The votes are in: NFPA 731 passes
LAS VEGAS--The National Fire Protection Association's 731 standard for the Installation of Electronic Premises Security Systems, that divided the industry, passed the association's voting process last month at the NFPA World Safety Conference and Exposition here.
But the nine National Burglar & Fire Alarm Assocation members who attended the meeting questioned the fairness of the NFPA 731 vote outcome and planned to file an appeal to the standards committee within 20 days of the vote. However, the group's efforts will need to be matched by other security associations, noted Scot Colby, president of the NBFAA.
"It will take more than one letter to appeal the standard. The smallest dealers to the large manufacturers need to pay attention to what this standard will affect," he said.
NFPA members from sectors ranging from roof carpentry to compressed natural gas, attended the meeting. As NFPA members, these groups voted on all the standards discussed, including the security standard when it was introduced on the floor.
Some NFPA members in attendance didn't have an understanding of the security industry or the repercussions of the vote, claimed Colby.
"It's a travesty to the industry," Colby said. "Basically, I have to compare it to a car mechanic doing brain surgery with how the people voted."

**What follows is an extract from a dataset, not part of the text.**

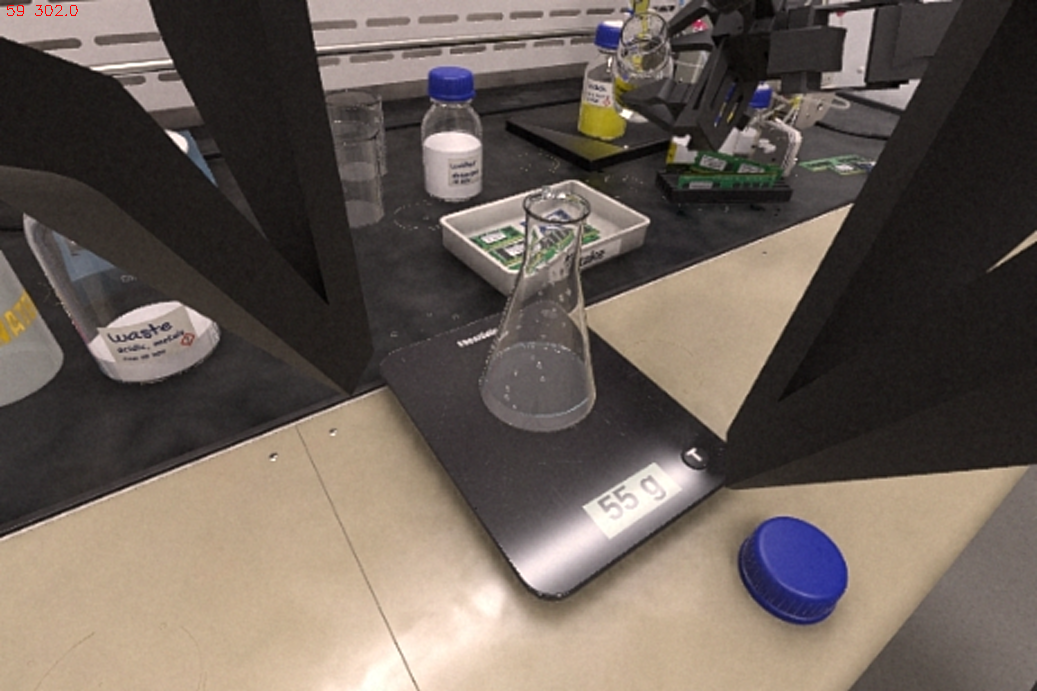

Five security members made arguments on the floor to return the document to the Premises Security Technical Committee, while others, presented discussions in favor of the standard. In the end, the consensus was to approve NFPA 731, which effectively developed a standard in the design and installation of electronic security systems.
Although the NFPA 731 standard is non-binding until municipalities adopt it into law, the association wants the standard to be evaluated again. Rich Bielen, chief systems and applications engineer at NFPA, said the standards committee council will listened to appeals and then will meet in the middle of July to review the appeals and make a decision.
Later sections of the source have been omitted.